The Pope came to Philadelphia this past weekend. That’s not the first time this has happened (JPII stopped by in 1979), but the level of paranoia this time around led to four days of street shutdowns, parking prohibitions, and all-around dystopian security that closed roads all the way from Conshohocken to City Line Avenue to the Ben Franklin Bridge. Commercial strangulation by the unprecedented security caused Bexis’ firm shut down its Philly office for two days.
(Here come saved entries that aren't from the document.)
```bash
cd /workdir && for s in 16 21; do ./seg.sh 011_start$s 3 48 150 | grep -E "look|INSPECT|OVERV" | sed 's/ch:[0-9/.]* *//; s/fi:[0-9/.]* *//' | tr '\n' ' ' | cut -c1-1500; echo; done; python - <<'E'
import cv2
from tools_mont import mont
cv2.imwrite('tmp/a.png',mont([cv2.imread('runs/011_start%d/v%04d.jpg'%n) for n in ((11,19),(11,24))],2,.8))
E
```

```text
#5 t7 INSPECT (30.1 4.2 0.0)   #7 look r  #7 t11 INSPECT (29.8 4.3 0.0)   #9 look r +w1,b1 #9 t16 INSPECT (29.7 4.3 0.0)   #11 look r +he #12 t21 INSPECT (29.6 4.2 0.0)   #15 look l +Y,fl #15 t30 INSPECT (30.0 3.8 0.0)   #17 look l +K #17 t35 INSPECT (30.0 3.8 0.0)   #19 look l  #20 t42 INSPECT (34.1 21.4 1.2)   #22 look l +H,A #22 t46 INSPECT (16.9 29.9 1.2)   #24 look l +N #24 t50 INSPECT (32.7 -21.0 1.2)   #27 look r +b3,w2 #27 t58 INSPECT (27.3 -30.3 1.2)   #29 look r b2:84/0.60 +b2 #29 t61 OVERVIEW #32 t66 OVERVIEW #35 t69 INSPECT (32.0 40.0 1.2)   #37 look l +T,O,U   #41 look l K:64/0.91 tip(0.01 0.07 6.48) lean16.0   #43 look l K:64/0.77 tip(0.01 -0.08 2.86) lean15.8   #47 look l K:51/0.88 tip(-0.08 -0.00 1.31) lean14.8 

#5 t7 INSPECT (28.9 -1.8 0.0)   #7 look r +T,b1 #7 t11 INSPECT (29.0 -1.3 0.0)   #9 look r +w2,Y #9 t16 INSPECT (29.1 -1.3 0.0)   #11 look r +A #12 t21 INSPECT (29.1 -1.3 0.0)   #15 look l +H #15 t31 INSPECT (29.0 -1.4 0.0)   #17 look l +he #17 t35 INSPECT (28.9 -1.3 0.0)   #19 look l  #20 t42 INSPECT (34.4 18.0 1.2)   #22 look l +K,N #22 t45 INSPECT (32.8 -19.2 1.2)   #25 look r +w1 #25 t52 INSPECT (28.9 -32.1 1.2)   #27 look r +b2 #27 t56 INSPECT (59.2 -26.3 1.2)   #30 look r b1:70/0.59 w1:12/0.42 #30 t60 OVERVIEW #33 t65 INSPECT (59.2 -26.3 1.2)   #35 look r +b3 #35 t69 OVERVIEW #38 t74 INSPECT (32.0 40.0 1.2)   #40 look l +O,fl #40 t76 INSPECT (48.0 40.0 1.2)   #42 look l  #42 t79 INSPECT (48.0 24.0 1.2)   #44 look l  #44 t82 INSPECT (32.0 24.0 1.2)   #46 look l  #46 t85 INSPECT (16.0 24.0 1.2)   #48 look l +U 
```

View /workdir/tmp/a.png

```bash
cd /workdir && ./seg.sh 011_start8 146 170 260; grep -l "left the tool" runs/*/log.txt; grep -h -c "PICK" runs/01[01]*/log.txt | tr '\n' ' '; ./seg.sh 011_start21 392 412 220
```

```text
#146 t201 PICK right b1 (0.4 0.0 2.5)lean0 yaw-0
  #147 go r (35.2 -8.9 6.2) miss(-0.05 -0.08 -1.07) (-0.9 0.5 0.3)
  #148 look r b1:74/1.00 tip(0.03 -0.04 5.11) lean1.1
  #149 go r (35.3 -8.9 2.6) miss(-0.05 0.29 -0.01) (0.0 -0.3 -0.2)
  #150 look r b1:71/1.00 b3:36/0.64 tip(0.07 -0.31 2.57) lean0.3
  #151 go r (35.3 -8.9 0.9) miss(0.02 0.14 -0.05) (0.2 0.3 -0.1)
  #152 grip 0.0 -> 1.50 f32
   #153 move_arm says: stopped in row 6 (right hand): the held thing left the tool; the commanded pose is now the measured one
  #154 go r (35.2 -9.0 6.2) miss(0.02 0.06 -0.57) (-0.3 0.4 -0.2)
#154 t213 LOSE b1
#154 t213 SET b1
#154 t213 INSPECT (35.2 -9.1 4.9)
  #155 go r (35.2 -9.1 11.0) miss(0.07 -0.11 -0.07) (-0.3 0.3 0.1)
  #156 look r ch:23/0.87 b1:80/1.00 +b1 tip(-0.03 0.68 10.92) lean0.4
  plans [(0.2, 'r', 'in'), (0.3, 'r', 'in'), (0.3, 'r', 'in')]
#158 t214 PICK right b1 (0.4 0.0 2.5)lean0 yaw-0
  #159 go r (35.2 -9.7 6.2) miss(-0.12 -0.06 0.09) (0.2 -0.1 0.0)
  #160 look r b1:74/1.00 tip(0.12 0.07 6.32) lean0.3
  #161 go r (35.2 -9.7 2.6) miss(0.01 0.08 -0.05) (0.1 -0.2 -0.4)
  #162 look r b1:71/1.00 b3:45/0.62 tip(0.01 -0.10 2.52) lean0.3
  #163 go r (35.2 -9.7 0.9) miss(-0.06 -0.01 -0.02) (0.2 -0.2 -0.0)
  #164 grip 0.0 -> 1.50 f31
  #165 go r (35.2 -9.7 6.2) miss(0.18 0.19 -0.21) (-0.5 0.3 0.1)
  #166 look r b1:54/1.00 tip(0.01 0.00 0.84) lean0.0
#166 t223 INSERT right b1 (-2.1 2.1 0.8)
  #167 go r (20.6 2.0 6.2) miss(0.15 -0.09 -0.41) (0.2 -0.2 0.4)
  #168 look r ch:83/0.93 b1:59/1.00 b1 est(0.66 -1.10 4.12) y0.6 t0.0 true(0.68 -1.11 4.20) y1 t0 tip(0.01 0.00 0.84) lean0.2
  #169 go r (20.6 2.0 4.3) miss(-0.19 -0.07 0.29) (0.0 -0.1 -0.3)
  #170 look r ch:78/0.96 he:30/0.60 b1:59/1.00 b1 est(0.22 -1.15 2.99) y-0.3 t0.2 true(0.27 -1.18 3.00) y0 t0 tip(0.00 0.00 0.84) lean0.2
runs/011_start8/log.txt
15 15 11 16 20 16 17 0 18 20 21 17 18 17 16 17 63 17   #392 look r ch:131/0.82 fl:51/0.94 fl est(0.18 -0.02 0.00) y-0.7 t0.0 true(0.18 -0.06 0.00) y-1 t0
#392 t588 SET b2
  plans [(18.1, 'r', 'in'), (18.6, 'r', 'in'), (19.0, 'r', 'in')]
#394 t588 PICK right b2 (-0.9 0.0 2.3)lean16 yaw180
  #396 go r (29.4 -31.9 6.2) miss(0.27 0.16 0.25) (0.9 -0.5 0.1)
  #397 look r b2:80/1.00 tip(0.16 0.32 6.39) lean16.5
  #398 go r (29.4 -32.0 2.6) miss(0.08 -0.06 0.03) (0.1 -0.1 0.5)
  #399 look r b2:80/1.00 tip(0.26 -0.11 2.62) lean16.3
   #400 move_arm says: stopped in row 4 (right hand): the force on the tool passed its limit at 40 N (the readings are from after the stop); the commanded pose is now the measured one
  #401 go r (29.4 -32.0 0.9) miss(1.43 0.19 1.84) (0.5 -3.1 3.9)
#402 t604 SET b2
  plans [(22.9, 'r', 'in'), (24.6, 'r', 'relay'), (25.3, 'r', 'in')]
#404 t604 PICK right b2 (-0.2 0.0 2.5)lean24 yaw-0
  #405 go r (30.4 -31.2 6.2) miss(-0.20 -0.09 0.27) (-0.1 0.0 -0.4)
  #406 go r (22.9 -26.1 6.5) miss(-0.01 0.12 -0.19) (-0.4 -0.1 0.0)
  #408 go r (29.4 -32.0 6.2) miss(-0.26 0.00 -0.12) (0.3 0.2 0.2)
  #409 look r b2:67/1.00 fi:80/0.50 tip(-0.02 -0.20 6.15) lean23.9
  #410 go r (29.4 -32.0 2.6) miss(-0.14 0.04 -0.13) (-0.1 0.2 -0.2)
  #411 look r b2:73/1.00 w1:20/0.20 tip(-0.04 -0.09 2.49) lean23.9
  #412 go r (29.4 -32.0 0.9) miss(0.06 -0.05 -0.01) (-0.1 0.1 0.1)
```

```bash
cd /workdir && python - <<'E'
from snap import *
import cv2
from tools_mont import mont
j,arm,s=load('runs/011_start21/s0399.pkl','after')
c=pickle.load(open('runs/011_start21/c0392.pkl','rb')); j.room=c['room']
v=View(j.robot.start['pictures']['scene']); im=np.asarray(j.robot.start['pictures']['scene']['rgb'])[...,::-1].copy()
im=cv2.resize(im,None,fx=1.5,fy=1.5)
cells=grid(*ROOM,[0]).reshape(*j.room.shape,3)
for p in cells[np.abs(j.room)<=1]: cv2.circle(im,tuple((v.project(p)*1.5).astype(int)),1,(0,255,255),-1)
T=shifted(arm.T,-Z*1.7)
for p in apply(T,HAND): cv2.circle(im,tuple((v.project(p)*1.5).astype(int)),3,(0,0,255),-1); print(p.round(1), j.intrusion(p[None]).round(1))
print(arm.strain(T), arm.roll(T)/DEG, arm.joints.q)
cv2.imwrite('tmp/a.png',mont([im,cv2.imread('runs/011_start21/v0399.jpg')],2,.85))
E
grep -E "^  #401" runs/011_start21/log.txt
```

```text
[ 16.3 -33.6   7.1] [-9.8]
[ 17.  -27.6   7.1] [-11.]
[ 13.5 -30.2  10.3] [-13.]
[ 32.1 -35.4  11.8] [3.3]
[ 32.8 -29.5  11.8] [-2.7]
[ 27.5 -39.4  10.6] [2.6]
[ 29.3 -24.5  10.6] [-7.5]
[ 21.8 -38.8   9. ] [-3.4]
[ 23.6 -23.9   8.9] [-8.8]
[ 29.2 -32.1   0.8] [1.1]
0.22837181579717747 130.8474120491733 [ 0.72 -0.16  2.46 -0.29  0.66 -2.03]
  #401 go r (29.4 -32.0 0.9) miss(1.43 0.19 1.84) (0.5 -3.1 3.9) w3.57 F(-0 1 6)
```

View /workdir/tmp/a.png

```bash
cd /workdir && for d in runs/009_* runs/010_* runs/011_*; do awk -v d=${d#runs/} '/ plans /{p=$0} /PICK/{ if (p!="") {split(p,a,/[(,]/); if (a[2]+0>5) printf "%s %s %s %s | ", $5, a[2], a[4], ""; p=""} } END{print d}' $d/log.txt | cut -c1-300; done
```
Bexis, not being a Catholic, decided that the better part of valor was simply to get out of Dodge. So he went to New York where instead he could follow the Devil’s Path instead. It was good, very good – some parts considerably more perpendicular than horizontal. The Devil’s Path and nearby areas beat the literal “hell” out of anything in Pennsylvania. The only downside is the New York State Thruway, which in its southerly direction is prone to traffic jams for no discernable reason (of course, so is the Schuylkill Expressway in Philly, except when closed entirely for Papal visits).
While walking the Devil’s Path has its benefits, so does walking the path of compliance. In an early blogpost on the subject of punitive damages, we collected all of the caselaw we could find where compliance with government regulatory standards precluded punitive damages. Of all the cases we found, only a couple were from state supreme courts. Now we have another one. While the Pope was visiting Washington, DC, the Kentucky Supreme Court reversed a multi-million dollar punitive damages award in Nissan Motor Co., Ltd v. Maddox, ___ S.W.3d ___, 2015 WL 5626432 (Ky. Sept. 24, 2015), holding that the defendant’s undisputed compliance with (and in some ways exceeding) federal regulatory standards for automobiles precluded a finding of “gross negligence” or “reckless disregard,” which is the Kentucky standard, id. at *2, to support punitive damages. That compliance precluded punitive damages as a matter of law even under a “slight care”/gross negligence standard is particularly notable, since many states set the bar higher for punitive damages than merely gross negligence.